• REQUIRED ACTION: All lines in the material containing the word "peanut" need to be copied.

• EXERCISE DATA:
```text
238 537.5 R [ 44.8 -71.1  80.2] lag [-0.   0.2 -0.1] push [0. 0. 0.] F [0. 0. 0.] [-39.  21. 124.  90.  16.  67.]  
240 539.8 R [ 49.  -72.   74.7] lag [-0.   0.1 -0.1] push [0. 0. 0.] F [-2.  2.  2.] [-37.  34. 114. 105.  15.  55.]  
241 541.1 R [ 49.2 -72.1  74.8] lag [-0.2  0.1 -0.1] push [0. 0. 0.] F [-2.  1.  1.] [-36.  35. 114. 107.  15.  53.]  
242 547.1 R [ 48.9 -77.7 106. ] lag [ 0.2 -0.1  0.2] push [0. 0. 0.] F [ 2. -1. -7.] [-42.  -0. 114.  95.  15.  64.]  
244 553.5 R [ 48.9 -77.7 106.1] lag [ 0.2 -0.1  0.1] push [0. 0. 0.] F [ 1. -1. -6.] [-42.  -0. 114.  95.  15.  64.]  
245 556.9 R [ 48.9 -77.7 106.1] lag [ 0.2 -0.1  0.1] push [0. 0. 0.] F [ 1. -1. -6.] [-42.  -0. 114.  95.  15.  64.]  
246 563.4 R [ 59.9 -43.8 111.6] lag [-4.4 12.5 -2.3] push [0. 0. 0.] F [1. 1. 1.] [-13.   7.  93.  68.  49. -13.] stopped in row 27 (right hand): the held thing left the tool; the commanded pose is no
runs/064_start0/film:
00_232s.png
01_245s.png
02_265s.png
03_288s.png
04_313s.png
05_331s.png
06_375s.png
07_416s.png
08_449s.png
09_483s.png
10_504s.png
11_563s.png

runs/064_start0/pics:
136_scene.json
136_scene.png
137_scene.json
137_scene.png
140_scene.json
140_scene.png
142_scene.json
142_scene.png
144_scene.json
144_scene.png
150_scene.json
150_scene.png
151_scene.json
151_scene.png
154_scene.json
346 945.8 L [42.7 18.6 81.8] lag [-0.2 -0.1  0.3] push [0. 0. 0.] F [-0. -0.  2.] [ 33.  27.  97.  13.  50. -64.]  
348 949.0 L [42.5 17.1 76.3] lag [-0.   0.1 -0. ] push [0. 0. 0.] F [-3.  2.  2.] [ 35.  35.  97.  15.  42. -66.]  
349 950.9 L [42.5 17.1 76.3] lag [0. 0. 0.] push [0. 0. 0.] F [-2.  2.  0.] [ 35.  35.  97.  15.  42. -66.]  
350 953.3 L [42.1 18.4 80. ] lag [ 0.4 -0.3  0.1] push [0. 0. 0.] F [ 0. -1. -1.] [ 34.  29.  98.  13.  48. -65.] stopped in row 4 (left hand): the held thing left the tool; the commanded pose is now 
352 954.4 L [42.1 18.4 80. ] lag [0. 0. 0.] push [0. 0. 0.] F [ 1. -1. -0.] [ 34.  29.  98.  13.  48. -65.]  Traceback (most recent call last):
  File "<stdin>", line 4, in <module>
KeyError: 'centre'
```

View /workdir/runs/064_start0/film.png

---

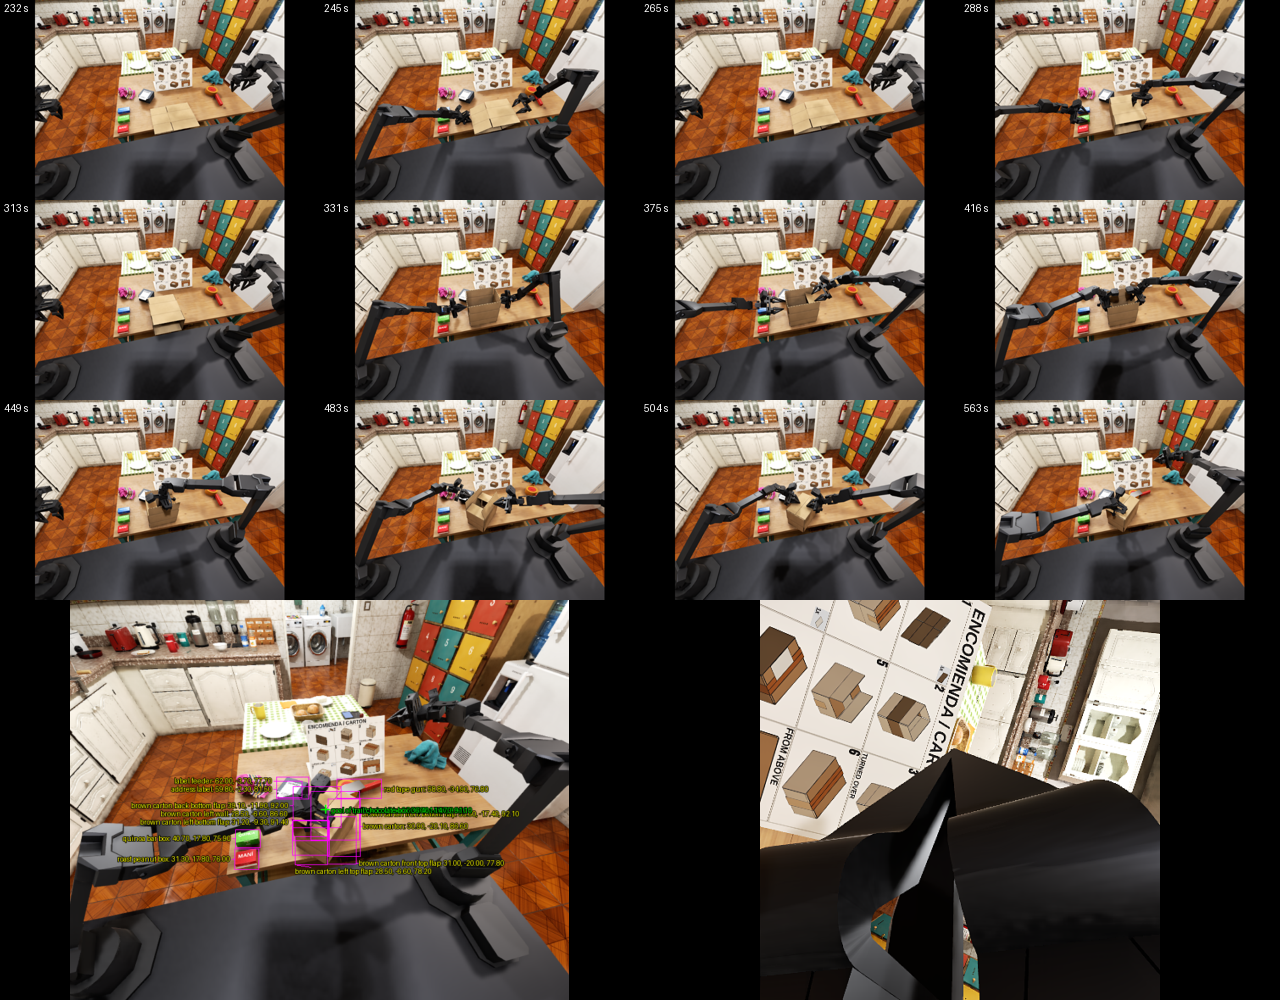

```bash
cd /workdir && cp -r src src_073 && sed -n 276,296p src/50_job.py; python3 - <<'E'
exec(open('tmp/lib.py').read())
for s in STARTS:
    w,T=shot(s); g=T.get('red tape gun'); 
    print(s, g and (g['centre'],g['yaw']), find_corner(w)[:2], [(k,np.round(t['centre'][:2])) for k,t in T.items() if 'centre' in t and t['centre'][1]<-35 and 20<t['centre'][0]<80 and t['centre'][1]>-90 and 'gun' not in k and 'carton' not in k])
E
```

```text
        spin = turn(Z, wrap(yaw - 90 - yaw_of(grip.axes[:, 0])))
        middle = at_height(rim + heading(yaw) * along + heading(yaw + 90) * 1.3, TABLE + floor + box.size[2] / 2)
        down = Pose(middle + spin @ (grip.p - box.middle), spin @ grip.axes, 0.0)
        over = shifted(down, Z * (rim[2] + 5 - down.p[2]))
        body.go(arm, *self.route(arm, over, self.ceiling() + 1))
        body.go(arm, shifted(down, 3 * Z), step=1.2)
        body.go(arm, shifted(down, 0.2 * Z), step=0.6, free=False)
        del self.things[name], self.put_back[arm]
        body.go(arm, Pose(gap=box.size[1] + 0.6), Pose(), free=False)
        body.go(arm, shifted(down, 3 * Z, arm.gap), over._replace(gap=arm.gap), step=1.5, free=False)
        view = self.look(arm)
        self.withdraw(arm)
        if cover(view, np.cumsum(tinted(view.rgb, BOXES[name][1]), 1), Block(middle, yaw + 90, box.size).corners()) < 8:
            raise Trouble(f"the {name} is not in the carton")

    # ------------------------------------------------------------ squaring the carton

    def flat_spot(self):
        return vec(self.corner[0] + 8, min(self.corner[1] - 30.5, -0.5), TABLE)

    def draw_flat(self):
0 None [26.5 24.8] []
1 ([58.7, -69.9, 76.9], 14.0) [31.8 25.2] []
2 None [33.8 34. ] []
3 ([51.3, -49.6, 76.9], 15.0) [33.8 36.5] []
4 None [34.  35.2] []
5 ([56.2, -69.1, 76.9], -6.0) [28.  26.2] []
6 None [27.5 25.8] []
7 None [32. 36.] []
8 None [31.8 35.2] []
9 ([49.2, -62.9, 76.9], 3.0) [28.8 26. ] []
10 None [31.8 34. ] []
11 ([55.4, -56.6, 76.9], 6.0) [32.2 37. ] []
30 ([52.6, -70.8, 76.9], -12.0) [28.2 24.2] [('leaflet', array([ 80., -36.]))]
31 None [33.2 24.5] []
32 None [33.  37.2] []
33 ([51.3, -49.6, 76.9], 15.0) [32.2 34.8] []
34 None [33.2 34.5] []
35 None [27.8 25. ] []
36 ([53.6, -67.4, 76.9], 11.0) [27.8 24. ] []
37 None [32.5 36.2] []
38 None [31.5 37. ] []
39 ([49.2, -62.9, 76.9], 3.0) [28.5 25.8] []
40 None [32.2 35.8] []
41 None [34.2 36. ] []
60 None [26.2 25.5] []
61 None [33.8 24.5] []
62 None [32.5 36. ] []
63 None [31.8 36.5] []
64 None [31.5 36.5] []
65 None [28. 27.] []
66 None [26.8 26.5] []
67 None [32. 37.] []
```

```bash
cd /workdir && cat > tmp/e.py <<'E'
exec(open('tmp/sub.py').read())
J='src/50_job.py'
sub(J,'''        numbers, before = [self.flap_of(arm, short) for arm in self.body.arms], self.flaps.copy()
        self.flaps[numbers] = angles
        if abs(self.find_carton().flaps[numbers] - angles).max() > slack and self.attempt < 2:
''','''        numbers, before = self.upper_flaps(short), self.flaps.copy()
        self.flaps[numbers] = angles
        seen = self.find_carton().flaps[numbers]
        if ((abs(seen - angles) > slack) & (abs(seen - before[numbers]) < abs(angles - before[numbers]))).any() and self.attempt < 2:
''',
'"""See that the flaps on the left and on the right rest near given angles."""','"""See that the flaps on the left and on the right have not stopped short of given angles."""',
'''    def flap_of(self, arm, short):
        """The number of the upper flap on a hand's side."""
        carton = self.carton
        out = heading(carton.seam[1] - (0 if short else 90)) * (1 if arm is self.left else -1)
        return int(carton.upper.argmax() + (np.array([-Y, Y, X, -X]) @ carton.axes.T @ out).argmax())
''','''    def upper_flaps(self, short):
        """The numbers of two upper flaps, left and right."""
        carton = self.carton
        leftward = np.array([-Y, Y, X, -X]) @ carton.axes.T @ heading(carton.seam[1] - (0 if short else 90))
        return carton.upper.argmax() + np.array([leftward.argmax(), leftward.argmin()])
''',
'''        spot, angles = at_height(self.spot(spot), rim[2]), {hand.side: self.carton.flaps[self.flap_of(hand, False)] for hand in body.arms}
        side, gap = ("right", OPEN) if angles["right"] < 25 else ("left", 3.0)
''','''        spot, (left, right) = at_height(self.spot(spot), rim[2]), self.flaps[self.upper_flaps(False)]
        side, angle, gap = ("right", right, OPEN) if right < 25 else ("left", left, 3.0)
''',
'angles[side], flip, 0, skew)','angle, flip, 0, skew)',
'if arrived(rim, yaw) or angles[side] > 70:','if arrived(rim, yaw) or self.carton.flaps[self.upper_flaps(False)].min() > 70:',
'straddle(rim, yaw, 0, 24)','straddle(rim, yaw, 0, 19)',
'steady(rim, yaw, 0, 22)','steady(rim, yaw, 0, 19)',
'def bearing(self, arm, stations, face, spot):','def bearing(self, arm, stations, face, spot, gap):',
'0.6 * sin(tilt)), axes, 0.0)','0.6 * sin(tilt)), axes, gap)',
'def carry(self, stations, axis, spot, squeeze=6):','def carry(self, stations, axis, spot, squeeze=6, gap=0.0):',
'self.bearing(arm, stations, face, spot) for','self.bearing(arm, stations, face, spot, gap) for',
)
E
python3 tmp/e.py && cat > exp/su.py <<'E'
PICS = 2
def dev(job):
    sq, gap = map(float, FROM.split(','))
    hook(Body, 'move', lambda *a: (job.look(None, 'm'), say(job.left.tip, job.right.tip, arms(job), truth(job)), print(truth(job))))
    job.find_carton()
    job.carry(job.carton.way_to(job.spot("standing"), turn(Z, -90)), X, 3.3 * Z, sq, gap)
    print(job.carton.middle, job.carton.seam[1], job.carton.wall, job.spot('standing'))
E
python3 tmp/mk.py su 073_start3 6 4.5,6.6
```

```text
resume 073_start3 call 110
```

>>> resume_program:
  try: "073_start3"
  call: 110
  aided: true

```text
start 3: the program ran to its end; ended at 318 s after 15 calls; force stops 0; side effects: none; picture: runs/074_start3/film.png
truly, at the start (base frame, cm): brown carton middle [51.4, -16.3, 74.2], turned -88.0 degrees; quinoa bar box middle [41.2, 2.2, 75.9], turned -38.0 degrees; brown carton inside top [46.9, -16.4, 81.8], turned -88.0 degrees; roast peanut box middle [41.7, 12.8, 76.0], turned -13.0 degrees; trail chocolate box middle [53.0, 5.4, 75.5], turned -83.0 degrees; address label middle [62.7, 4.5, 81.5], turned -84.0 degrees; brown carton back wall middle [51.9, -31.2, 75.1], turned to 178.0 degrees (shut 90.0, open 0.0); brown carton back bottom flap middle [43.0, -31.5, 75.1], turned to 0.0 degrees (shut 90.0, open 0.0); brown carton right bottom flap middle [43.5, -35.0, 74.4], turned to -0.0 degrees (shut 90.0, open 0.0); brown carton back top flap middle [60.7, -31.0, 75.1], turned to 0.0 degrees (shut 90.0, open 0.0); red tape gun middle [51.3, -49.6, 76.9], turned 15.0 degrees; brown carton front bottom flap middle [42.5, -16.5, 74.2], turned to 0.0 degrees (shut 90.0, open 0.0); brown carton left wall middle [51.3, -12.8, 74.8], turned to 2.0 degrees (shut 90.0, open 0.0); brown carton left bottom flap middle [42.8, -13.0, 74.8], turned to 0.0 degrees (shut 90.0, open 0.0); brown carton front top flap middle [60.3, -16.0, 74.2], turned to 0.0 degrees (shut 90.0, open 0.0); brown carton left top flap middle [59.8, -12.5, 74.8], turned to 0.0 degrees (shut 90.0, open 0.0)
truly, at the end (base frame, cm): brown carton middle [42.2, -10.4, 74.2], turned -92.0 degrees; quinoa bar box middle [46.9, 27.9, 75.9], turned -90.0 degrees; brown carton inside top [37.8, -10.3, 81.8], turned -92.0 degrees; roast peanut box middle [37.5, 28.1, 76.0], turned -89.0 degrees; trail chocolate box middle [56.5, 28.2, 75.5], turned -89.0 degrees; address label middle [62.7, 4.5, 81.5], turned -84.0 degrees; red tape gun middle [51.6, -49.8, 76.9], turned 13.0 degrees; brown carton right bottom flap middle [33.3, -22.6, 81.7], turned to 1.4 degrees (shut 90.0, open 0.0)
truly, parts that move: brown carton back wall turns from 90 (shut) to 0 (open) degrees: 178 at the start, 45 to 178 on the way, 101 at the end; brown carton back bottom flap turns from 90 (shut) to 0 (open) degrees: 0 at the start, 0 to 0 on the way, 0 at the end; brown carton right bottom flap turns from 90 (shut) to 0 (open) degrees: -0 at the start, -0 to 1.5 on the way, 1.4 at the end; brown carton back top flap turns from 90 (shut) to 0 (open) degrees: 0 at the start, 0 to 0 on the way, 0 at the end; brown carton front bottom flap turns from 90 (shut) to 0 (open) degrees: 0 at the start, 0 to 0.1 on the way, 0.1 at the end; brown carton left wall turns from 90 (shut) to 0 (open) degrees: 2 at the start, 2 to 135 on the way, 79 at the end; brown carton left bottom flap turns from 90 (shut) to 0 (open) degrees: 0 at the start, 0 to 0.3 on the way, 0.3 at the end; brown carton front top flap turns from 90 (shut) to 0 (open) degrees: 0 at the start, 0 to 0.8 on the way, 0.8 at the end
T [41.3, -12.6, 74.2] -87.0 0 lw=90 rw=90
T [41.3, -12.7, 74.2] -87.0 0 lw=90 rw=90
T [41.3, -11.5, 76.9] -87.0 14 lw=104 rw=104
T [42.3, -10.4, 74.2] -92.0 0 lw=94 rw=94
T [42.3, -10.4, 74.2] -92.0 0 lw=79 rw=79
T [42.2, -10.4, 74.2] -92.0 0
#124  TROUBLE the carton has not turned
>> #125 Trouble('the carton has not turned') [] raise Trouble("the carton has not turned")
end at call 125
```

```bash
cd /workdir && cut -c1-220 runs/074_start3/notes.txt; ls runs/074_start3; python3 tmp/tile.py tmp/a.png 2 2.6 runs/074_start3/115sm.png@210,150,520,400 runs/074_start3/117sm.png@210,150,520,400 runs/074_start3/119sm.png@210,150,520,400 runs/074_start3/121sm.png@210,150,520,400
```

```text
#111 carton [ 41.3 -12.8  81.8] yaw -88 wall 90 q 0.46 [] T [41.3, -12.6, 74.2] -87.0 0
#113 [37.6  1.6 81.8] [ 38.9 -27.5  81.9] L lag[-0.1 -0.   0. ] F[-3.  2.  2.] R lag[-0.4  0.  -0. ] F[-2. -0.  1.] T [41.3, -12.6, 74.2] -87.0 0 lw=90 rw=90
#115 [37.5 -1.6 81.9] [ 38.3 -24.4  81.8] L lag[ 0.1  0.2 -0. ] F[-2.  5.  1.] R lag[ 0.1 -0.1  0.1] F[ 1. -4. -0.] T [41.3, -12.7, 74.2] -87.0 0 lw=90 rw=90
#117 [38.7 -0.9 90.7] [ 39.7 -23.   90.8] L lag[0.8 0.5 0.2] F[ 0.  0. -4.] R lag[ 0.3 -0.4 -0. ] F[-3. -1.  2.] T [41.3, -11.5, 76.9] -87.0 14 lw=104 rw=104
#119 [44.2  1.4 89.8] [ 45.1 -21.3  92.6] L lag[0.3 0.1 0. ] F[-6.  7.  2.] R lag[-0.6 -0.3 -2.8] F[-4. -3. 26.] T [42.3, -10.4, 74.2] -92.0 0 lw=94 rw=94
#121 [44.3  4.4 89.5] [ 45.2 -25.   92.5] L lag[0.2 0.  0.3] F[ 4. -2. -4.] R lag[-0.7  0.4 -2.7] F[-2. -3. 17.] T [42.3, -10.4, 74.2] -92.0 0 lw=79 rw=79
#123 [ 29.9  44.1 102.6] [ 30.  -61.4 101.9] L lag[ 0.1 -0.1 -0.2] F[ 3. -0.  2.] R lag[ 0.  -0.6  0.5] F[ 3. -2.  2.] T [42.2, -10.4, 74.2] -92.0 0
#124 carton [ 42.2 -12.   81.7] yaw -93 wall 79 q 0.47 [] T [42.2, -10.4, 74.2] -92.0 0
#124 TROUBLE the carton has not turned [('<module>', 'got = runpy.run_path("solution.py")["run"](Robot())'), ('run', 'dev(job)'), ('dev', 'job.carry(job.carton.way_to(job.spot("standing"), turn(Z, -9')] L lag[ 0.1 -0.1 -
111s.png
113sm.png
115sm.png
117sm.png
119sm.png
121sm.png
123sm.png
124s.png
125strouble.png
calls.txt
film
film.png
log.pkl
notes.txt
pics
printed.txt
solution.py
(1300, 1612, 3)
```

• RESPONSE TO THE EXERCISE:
truly, at the start (base frame, cm): brown carton middle [51.4, -16.3, 74.2], turned -88.0 degrees; quinoa bar box middle [41.2, 2.2, 75.9], turned -38.0 degrees; brown carton inside top [46.9, -16.4, 81.8], turned -88.0 degrees; roast peanut box middle [41.7, 12.8, 76.0], turned -13.0 degrees; trail chocolate box middle [53.0, 5.4, 75.5], turned -83.0 degrees; address label middle [62.7, 4.5, 81.5], turned -84.0 degrees; brown carton back wall middle [51.9, -31.2, 75.1], turned to 178.0 degrees (shut 90.0, open 0.0); brown carton back bottom flap middle [43.0, -31.5, 75.1], turned to 0.0 degrees (shut 90.0, open 0.0); brown carton right bottom flap middle [43.5, -35.0, 74.4], turned to -0.0 degrees (shut 90.0, open 0.0); brown carton back top flap middle [60.7, -31.0, 75.1], turned to 0.0 degrees (shut 90.0, open 0.0); red tape gun middle [51.3, -49.6, 76.9], turned 15.0 degrees; brown carton front bottom flap middle [42.5, -16.5, 74.2], turned to 0.0 degrees (shut 90.0, open 0.0); brown carton left wall middle [51.3, -12.8, 74.8], turned to 2.0 degrees (shut 90.0, open 0.0); brown carton left bottom flap middle [42.8, -13.0, 74.8], turned to 0.0 degrees (shut 90.0, open 0.0); brown carton front top flap middle [60.3, -16.0, 74.2], turned to 0.0 degrees (shut 90.0, open 0.0); brown carton left top flap middle [59.8, -12.5, 74.8], turned to 0.0 degrees (shut 90.0, open 0.0)
truly, at the end (base frame, cm): brown carton middle [42.2, -10.4, 74.2], turned -92.0 degrees; quinoa bar box middle [46.9, 27.9, 75.9], turned -90.0 degrees; brown carton inside top [37.8, -10.3, 81.8], turned -92.0 degrees; roast peanut box middle [37.5, 28.1, 76.0], turned -89.0 degrees; trail chocolate box middle [56.5, 28.2, 75.5], turned -89.0 degrees; address label middle [62.7, 4.5, 81.5], turned -84.0 degrees; red tape gun middle [51.6, -49.8, 76.9], turned 13.0 degrees; brown carton right bottom flap middle [33.3, -22.6, 81.7], turned to 1.4 degrees (shut 90.0, open 0.0)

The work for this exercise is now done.